Inside, you’ll find some of the most authentic Thai cooking in the area.

The cheery, no-frills dining room offers just over 20 seats. The paint is fresh and the lighting is bright. Here, you can order a cold Thai beer while you peruse a broad, almost daunting menu filled with Thai standards and dishes you won’t find elsewhere in Montgomery County.

A server will guide you through the menu, where the dishes are often described in mouthwatering detail. I suggest starting with a seafood appetizer such as the crispy blanket shrimp, the fluffy catfish salad or the fried fish cake festooned with green beans and cucumber relish. That delicious relish also garnishes two sweet potato-based appetizers, pumpkin empanadas and the “Lucky Bag,” a fried dumpling gone to heaven with curry and ground chicken. An array of seasoning, dips and sauces are delivered with most appetizers. Thai Taste by Kob also offers several appetizer samplers that cover all the bases when you can’t decide.


“Lucky Bag” fried dumplings at Thai Taste by Kob. Photo by Michael Ventura.


While the chef’s noodle dishes are as authentic as you will come across, I find that her stir-fried offerings shine to the eye and the tongue. Plating is a joy, usually with ingredients separated and arranged artfully. The fiery “Kua Kling” and “Pad Kratiem” are stir-fries with your choice of meat, and the eggplant “Pad Ma Kuea” is a star.

The “Thai Taste For You” section of the menu is where you’ll find the lesser-known Thai delights. Lesser known or not, they have always charmed me. Don’t shy away from unfamiliar ingredients—fish ball, crispy skin, heart; let the chef’s thoughtful combinations wow you.

11315 Fern St., Wheaton; 301-942-0288,


Gemelli’s Italian Market


Gemelli’s Italian Market is like stepping back in time, with gentle service, samples galore and a plethora of Italian standards.


Gemelli’s Italian Market co-owner Monica Calcagno. Photo by Michael Ventura.


I stop at Gemelli’s for the freshly made sandwiches. I am a fan of their bread—the hard roll reminds me of ciabatta, and the seven grain is robust with a nice sweetness. The meats aren’t piled high here, but shine based on their quality. The “Club Italiano” features an herbal tangy pancetta standing in for bacon; the smear of basil mayo adds a summery hint. The “Siciliano” is thick with assorted hams and spicy salami.

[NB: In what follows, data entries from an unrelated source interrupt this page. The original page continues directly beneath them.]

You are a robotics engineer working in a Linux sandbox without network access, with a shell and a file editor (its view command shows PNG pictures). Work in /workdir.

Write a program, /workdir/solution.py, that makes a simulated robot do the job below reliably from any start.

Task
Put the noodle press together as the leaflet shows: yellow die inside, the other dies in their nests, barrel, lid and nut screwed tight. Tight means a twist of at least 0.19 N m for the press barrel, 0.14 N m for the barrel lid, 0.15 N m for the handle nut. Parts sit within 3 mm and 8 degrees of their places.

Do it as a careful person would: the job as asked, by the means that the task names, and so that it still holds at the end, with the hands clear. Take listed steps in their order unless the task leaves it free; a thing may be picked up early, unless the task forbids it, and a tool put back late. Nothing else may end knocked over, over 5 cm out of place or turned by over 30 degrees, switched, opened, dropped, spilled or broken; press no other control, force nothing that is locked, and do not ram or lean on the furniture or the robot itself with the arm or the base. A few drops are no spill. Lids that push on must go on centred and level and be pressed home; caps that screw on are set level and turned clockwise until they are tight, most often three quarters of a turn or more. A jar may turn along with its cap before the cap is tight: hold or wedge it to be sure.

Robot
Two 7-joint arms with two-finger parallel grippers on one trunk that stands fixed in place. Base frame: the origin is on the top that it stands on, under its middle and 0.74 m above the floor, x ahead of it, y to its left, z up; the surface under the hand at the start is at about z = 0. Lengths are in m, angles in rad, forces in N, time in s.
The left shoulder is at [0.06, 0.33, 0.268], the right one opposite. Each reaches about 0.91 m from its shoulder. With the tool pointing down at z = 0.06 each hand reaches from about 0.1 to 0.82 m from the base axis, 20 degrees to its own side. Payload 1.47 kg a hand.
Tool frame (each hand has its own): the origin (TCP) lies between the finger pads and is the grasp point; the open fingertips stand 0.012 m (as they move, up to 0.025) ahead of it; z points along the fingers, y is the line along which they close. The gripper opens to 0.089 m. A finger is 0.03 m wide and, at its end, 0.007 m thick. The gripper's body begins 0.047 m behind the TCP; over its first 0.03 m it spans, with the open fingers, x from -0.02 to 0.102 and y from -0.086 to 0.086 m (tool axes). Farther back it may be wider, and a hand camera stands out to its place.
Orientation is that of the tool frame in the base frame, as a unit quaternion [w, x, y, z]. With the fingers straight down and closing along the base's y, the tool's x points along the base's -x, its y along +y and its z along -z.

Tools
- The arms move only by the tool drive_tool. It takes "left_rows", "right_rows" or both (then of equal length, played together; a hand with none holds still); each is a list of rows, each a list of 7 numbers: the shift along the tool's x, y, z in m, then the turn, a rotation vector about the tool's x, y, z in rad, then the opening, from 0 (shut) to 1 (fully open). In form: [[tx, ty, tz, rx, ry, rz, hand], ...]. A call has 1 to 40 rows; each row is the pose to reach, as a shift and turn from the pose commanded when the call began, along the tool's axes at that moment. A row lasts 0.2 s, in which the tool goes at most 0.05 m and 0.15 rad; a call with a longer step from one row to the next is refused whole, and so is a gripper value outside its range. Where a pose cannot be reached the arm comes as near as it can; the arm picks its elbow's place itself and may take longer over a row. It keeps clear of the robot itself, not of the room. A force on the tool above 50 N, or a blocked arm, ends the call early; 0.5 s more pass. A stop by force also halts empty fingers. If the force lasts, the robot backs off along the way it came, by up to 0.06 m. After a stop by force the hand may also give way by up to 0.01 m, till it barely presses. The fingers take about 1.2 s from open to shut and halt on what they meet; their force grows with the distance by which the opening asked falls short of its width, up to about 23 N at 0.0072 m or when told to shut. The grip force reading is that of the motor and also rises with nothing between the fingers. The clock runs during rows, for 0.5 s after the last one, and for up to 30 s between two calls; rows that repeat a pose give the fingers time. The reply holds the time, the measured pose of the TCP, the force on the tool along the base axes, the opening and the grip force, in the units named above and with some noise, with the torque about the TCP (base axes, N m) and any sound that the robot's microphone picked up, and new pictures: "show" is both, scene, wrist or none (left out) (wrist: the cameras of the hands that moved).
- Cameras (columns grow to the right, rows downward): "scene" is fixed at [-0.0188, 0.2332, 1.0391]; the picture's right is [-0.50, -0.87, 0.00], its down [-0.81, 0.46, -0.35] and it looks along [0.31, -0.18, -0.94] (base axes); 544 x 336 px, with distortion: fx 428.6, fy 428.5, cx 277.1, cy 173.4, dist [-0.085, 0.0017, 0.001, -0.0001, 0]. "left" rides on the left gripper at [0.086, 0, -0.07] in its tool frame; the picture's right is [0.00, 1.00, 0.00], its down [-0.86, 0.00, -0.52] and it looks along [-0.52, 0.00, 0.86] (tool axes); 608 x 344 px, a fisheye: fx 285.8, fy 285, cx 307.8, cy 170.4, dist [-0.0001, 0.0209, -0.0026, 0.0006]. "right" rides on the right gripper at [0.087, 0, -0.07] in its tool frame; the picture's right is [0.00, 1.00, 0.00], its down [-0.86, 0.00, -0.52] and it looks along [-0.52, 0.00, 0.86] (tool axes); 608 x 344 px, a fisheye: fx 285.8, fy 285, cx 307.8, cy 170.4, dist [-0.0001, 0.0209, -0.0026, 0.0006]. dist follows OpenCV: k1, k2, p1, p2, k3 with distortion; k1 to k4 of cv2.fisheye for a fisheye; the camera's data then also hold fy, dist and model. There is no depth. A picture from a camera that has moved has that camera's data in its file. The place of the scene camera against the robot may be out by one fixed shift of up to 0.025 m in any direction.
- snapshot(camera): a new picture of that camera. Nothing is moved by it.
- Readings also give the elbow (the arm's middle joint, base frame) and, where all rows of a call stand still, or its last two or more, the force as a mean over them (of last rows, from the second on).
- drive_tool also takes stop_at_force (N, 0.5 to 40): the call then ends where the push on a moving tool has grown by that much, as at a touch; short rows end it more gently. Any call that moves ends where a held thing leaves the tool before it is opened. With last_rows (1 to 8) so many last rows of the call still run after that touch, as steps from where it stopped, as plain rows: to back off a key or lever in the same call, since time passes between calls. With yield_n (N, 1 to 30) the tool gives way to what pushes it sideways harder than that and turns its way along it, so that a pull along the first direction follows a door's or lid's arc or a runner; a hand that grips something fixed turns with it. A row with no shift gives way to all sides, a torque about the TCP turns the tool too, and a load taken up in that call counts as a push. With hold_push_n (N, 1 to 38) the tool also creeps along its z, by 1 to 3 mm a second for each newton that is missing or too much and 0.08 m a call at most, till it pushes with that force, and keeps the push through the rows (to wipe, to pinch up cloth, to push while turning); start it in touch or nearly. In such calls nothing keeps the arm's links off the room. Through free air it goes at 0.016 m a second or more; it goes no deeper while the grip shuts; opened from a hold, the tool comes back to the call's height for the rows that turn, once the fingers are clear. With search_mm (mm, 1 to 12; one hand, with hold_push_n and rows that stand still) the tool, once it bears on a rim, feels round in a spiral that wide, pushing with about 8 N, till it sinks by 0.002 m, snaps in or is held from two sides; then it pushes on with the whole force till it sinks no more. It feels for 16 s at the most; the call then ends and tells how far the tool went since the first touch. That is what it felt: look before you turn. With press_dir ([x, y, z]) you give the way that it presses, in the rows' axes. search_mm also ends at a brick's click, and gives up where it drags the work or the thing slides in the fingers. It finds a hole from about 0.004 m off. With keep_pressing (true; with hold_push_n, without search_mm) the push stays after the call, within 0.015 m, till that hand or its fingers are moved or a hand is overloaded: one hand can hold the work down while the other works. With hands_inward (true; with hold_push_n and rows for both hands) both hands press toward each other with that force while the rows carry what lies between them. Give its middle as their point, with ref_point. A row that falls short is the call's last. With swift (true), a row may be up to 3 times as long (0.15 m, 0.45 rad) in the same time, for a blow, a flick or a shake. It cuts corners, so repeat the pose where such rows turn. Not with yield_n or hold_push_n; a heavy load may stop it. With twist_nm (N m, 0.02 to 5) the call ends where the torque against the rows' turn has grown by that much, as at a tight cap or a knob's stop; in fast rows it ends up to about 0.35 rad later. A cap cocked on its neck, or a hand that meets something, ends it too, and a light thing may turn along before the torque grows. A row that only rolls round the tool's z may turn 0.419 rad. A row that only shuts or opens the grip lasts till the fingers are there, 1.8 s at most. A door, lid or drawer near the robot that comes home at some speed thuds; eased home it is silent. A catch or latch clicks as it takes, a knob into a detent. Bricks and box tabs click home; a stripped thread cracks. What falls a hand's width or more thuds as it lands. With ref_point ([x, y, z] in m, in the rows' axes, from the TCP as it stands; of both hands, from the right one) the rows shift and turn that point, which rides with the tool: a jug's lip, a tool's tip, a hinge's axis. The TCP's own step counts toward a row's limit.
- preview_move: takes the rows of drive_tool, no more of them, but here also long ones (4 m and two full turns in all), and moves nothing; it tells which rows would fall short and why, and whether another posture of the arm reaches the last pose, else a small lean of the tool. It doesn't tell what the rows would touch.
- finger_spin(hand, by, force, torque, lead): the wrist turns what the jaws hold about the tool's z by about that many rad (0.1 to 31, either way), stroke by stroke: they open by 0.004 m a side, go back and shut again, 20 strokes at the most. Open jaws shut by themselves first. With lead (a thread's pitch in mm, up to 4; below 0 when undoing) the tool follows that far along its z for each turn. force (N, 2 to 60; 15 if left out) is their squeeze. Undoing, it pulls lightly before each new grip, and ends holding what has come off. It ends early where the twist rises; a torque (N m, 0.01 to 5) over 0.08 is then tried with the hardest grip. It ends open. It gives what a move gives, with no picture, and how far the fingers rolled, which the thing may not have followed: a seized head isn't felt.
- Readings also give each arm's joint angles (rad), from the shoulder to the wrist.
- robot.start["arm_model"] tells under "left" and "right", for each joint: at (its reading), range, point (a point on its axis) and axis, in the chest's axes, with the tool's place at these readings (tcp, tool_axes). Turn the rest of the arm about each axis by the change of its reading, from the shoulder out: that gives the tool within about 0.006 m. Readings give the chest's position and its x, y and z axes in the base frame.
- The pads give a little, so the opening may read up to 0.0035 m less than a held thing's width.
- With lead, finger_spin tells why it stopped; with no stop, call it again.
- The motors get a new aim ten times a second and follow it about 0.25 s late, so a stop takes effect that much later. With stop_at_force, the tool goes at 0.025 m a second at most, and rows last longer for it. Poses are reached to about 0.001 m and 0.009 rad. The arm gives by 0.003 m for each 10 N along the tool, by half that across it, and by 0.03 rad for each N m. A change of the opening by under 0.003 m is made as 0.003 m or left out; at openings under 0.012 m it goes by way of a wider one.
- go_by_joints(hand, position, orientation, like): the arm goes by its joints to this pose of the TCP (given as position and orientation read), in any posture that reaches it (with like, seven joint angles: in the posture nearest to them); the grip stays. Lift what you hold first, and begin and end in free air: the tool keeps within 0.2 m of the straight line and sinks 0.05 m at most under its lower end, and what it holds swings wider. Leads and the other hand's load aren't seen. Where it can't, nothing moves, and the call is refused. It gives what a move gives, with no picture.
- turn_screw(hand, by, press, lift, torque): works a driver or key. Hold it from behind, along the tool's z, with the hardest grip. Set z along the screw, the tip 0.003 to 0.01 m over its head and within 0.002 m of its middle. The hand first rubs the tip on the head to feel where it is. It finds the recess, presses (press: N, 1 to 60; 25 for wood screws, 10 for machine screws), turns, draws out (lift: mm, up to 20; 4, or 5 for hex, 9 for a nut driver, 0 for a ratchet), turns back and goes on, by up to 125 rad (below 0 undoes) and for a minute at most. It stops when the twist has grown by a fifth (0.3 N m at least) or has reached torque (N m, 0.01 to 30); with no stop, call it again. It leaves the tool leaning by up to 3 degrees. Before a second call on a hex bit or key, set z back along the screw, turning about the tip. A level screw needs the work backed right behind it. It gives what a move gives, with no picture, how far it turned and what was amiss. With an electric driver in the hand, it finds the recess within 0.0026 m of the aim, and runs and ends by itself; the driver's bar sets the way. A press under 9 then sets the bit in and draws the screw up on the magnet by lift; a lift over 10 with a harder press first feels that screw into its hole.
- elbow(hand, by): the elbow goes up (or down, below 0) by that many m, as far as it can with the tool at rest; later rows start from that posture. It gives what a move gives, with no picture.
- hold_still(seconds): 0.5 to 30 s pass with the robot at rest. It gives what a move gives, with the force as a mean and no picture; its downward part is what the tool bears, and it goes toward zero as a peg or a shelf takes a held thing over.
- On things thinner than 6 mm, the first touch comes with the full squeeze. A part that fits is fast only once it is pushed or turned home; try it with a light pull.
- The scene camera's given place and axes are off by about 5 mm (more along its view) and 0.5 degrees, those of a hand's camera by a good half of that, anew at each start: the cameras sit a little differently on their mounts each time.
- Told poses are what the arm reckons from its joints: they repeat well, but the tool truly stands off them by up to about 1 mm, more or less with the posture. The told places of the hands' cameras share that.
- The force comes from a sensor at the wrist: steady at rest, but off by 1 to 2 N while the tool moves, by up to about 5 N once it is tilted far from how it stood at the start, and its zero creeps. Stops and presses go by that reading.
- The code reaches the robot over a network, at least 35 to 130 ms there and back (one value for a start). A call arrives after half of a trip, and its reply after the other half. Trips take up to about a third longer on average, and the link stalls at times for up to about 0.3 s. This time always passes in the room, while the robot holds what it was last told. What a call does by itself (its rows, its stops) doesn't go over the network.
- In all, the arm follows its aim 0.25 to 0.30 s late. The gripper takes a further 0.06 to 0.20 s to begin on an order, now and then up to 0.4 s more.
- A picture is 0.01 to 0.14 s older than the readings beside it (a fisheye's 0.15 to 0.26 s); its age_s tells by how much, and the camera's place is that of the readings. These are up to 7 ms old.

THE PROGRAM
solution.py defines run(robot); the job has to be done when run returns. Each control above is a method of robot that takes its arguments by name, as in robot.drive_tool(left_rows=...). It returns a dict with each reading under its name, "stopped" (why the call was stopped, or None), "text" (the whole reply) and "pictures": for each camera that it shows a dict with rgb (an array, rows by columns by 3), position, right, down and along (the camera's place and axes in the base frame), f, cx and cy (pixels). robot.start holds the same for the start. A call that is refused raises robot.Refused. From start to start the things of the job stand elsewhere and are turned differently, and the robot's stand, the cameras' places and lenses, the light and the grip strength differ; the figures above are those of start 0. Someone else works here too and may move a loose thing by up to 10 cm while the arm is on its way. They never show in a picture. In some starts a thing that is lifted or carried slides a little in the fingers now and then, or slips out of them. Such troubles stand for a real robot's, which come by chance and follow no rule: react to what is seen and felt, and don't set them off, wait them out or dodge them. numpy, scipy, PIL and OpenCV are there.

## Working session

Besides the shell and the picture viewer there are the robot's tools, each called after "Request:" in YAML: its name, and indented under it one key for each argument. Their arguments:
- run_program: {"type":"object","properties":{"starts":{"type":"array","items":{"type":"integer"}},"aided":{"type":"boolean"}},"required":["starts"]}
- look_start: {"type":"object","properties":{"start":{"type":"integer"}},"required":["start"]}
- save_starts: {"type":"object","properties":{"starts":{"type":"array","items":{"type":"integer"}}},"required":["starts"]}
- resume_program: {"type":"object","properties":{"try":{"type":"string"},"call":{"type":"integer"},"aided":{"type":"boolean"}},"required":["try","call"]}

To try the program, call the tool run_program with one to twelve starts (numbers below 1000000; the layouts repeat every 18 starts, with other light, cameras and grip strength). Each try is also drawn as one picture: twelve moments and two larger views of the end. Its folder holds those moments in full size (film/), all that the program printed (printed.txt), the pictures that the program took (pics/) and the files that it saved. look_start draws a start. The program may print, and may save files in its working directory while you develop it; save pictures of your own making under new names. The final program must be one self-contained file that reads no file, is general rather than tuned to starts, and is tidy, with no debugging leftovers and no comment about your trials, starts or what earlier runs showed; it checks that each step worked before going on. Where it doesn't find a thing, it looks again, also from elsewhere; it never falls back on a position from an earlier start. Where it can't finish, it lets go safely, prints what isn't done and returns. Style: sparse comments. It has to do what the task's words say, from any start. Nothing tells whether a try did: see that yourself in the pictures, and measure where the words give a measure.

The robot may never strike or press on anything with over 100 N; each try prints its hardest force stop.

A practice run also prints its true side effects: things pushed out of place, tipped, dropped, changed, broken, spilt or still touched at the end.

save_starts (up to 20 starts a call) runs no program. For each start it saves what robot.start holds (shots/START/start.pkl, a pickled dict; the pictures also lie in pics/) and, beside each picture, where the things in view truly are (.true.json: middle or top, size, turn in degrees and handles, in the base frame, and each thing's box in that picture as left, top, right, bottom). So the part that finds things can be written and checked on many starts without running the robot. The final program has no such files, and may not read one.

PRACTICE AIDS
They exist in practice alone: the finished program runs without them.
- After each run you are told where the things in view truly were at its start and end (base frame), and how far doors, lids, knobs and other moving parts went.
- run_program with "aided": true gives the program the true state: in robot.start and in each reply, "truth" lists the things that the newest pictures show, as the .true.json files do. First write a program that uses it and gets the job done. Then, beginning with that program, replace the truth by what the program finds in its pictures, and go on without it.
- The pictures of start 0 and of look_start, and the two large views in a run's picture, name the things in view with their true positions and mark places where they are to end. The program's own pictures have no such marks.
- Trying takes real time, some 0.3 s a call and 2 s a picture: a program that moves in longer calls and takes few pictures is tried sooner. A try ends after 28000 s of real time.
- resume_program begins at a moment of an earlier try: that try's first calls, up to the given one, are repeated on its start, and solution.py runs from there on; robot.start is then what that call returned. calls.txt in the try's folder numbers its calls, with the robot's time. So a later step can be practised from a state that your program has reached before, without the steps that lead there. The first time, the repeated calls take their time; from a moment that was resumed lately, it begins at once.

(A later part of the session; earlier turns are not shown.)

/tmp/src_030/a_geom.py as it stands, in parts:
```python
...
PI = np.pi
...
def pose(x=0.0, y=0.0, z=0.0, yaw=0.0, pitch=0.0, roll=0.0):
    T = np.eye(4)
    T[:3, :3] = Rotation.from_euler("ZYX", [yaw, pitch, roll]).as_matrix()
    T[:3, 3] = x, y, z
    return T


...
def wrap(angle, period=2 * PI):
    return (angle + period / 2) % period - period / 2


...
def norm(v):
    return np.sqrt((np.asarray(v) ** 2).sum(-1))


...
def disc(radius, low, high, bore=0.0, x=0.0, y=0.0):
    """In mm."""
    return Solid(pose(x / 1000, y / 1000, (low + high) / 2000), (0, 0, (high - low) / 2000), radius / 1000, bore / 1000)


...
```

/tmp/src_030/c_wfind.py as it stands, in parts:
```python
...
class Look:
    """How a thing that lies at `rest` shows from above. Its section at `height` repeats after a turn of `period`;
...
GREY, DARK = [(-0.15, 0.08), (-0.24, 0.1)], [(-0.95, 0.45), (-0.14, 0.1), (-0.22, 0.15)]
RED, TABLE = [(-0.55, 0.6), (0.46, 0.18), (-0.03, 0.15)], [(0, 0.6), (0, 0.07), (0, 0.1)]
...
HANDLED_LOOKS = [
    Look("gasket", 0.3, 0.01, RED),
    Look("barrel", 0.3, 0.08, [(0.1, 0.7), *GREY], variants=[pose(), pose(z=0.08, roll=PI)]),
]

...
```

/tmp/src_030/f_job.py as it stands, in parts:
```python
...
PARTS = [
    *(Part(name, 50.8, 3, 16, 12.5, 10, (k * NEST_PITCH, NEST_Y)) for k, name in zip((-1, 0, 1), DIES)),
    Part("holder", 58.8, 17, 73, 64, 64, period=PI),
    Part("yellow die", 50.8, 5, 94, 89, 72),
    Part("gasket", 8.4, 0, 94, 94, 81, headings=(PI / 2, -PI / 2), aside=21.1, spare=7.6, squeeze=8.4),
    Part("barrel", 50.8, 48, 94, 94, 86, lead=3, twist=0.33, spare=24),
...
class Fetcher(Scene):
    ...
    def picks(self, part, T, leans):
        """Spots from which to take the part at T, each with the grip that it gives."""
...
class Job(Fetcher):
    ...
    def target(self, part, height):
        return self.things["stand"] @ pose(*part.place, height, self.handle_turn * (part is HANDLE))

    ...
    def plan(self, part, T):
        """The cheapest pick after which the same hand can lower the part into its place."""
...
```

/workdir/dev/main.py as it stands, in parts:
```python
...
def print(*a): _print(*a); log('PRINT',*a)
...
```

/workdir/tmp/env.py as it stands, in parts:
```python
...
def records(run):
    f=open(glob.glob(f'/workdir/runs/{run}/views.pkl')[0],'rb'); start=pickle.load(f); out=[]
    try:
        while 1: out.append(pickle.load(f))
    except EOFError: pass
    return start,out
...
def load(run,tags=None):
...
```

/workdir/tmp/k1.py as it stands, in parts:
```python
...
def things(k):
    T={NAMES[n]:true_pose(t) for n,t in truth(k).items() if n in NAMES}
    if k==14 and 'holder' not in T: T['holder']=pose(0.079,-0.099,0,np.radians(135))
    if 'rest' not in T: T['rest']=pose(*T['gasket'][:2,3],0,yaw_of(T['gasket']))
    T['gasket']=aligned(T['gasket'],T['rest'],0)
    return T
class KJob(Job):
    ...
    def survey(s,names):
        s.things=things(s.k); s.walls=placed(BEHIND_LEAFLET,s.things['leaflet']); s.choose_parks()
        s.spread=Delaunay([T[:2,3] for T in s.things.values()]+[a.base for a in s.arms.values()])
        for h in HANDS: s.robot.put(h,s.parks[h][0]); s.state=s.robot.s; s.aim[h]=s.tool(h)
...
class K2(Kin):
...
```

The eatery’s “Club Italiano” on seven grain bread. Photo by Michael Ventura.


Non-meat eaters can join the party here, too, with a number of fine salads and a few vegan and vegetarian sandwich offerings. Both of the cold eggplant sandwiches are wonderfully crafted with well-seasoned ingredients.

For hot sandwiches, I favor the “Manzo,” with roast beef, provolone cheese and tart giardiniera (relish). The sausage sandwiches with homemade sausage, peppers and onions evoke memories of a Little Italy street fair.

Gemelli’s has a good beer and wine selection to enjoy with your meal at the market or to take out.